I hate hearing things like Anti-Virus is dead or IDS is dead. If they’re still being used in corporate and home environments, they are not dead! Now, this paper on greylisting (really, on Bit9 parity), is a noble effort, but as a paper about a “new” method to manage software and malware installation and blocking, the title is sensationalist and unnecessary. In fact, over half the paper is spent trying to convince me that anti-virus is dead. Unfortunately, while you might be able to float me a new product or paradigm, you can’t convince me anti-virus is dead (even as I don’t typically use any at home because I consider myself slightly educated in technical areas).
Anti-virus is not dead. It might be declining and changing, but it is far from dead. The day my parents remove anti-virus is the week they stumble upon malware on a website or in email, run it, and become infected with something. Thank you, move along, come again.

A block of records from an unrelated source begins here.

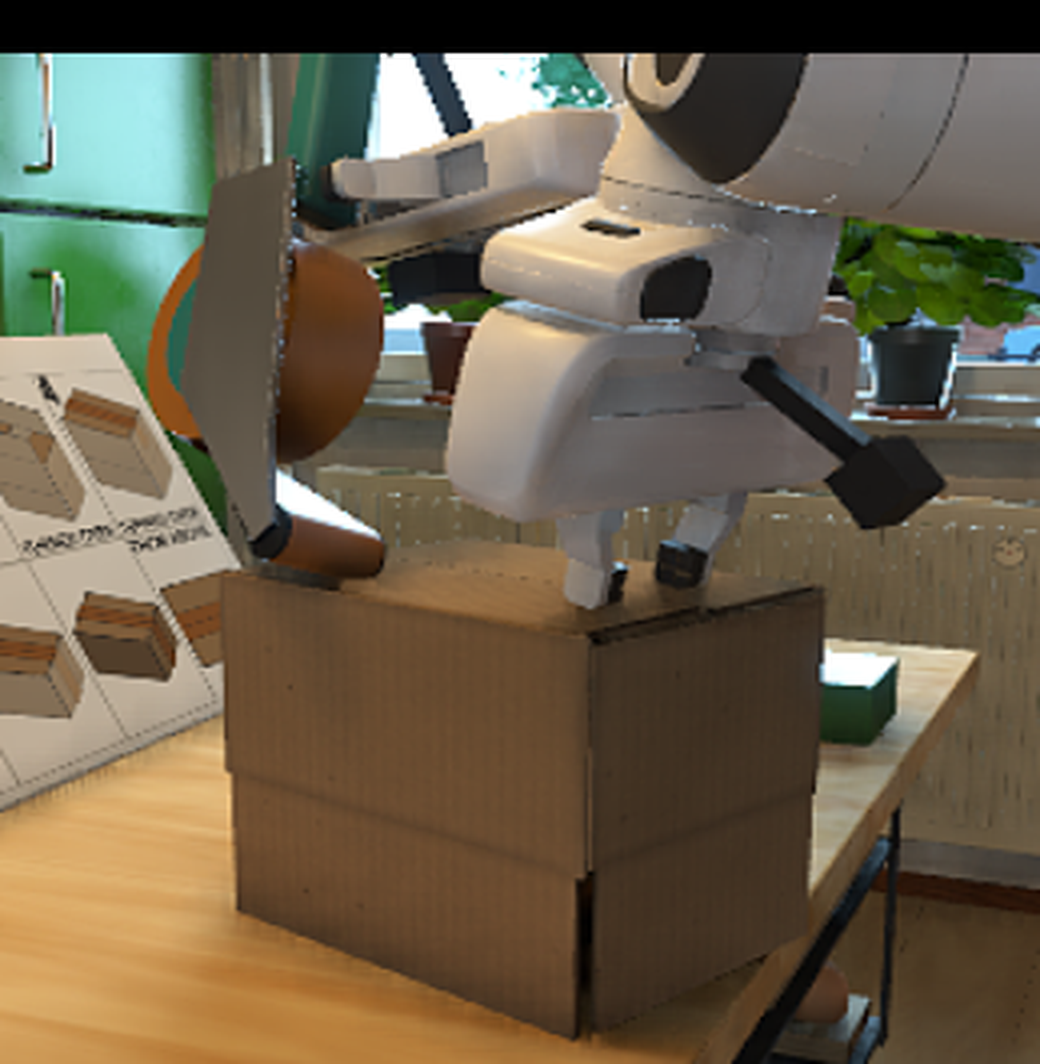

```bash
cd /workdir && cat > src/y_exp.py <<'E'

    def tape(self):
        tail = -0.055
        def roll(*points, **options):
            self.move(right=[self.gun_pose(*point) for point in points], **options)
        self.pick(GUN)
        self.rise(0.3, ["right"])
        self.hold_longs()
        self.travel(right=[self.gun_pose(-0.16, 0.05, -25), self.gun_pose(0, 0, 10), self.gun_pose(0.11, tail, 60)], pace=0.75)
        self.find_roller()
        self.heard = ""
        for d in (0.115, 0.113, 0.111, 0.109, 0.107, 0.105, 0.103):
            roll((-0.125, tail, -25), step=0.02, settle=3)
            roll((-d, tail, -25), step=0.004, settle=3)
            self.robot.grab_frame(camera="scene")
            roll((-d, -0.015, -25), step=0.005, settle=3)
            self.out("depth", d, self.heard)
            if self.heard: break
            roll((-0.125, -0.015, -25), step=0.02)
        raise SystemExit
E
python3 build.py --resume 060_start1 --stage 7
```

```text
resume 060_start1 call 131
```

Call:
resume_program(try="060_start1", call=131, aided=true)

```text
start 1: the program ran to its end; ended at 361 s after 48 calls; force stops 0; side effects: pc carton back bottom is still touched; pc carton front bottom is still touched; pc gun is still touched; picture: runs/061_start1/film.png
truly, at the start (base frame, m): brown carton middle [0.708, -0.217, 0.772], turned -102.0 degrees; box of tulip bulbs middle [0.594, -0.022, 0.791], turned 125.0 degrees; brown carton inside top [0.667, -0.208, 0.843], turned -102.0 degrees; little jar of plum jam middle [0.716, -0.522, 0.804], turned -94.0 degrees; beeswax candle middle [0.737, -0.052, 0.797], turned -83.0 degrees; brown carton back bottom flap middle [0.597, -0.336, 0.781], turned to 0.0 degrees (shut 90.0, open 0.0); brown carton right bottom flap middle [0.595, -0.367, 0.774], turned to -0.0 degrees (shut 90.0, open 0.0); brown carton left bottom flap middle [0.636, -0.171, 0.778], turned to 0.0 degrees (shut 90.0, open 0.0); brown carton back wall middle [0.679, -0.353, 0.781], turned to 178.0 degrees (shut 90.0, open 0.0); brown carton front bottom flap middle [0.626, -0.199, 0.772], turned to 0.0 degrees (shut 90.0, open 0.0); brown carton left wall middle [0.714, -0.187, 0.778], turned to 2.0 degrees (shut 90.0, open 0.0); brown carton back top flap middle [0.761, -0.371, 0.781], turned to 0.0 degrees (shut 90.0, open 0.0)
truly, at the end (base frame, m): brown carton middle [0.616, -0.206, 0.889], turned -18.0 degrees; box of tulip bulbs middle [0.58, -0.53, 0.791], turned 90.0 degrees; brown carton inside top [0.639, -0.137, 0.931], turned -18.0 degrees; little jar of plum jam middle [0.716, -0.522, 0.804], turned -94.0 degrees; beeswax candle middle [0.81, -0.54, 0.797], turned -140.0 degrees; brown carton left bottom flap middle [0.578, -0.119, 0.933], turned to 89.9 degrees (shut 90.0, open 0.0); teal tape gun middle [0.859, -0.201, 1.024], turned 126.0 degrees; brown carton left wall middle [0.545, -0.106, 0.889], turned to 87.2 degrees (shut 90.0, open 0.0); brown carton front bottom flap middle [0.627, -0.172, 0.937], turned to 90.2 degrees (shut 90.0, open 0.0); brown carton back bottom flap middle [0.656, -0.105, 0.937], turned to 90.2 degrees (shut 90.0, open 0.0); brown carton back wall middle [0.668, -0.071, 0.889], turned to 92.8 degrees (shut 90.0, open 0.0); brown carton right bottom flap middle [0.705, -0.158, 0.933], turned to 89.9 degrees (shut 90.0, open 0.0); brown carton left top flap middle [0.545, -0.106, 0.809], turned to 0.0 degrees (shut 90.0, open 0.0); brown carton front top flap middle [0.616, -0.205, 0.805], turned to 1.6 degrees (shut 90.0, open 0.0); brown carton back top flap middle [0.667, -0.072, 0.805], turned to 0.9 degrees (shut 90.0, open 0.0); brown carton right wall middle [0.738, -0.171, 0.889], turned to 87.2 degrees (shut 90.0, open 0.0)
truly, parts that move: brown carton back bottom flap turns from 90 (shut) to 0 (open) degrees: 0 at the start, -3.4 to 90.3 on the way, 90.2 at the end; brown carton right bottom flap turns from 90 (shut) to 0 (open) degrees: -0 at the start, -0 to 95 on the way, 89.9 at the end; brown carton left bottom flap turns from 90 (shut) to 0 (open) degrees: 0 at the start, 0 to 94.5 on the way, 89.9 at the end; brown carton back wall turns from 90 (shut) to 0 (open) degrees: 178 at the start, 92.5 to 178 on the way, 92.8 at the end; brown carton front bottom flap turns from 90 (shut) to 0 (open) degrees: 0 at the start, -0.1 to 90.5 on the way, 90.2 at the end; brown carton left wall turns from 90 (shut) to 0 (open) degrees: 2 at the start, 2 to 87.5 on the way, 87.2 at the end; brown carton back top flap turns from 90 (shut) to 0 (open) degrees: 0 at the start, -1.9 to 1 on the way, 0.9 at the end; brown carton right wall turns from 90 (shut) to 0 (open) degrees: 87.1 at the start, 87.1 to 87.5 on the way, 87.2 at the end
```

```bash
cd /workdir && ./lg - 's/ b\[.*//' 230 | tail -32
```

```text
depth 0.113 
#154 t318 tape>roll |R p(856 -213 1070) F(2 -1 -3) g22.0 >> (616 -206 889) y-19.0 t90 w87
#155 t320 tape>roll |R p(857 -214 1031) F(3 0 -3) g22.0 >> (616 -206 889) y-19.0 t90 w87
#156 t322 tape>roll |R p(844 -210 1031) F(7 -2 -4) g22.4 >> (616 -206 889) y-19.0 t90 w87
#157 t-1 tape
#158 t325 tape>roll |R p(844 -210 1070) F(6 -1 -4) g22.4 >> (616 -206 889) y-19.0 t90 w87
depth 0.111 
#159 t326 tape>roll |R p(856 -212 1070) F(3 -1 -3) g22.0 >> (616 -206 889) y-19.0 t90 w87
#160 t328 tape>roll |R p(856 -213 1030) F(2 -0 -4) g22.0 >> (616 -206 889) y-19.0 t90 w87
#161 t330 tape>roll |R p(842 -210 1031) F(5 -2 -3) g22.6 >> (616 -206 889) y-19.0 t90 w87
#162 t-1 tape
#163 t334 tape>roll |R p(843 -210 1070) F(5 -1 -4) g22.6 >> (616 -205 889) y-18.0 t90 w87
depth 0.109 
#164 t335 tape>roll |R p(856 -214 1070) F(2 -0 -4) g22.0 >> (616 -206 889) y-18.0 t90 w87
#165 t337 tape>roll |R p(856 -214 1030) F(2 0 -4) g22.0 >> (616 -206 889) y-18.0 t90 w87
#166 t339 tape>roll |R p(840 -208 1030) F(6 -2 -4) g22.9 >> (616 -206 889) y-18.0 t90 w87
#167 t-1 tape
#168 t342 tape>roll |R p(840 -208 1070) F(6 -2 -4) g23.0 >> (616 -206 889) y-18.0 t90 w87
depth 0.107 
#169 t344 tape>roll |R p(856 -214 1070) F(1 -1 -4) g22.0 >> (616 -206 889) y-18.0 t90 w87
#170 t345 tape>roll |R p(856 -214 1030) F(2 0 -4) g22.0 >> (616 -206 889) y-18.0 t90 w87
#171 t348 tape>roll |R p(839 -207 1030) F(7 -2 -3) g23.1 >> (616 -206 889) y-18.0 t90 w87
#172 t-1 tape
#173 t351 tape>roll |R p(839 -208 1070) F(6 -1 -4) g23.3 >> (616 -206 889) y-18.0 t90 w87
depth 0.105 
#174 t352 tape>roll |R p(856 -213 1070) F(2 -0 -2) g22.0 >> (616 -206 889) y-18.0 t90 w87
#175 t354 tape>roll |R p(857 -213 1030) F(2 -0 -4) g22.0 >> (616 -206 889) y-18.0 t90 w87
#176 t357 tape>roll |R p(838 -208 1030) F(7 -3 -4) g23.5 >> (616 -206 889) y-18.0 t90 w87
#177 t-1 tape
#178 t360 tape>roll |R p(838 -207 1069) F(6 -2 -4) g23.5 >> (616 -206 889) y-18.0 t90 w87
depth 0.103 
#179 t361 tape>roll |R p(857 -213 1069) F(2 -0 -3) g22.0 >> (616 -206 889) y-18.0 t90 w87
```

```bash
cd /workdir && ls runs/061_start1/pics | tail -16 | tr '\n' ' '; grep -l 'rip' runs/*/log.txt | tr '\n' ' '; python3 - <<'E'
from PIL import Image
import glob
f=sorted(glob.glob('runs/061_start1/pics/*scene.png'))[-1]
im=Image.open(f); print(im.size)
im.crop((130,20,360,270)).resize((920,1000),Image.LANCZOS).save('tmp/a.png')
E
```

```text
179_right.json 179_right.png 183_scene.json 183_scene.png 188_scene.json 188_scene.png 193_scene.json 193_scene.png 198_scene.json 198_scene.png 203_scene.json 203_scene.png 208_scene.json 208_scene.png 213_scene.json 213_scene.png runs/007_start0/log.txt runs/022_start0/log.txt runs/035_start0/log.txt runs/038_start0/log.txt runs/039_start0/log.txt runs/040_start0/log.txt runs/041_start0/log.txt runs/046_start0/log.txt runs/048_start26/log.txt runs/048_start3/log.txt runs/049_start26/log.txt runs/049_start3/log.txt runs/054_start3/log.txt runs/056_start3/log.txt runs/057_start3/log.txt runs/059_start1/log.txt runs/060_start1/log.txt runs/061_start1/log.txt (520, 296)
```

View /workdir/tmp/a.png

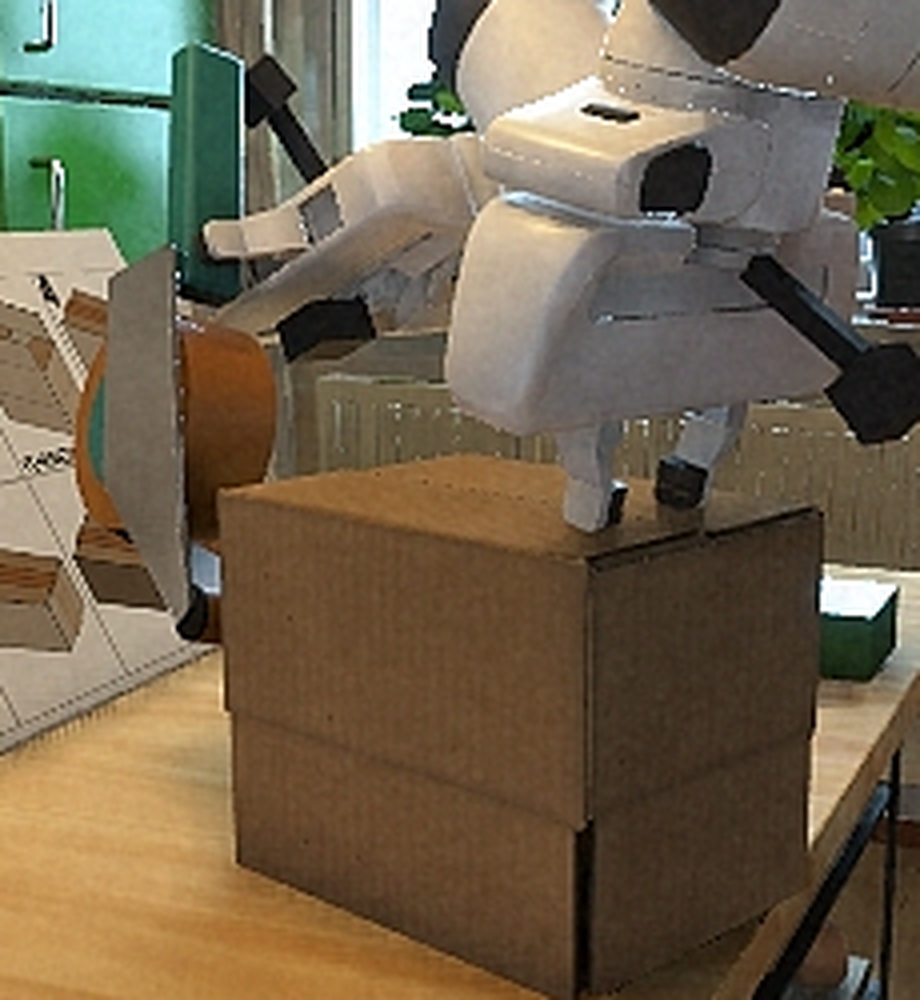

So I skipped down to greylisting. This is not a hugely novel new approach. In fact, the approach stinks when you turn your head in certain directions and sniff around a bit.
From a corporate or even home family perspective, I like the administrative control and tracking on blacklisting and whitelisting. I also like being able to turn it on and off for laptops that might be offsite. This is defeatable, though, and I’m not sold on it fully. I think many corporations will slowly be moving to thin clients or all laptops (while plenty will of course stay with desktops). Laptops leads to…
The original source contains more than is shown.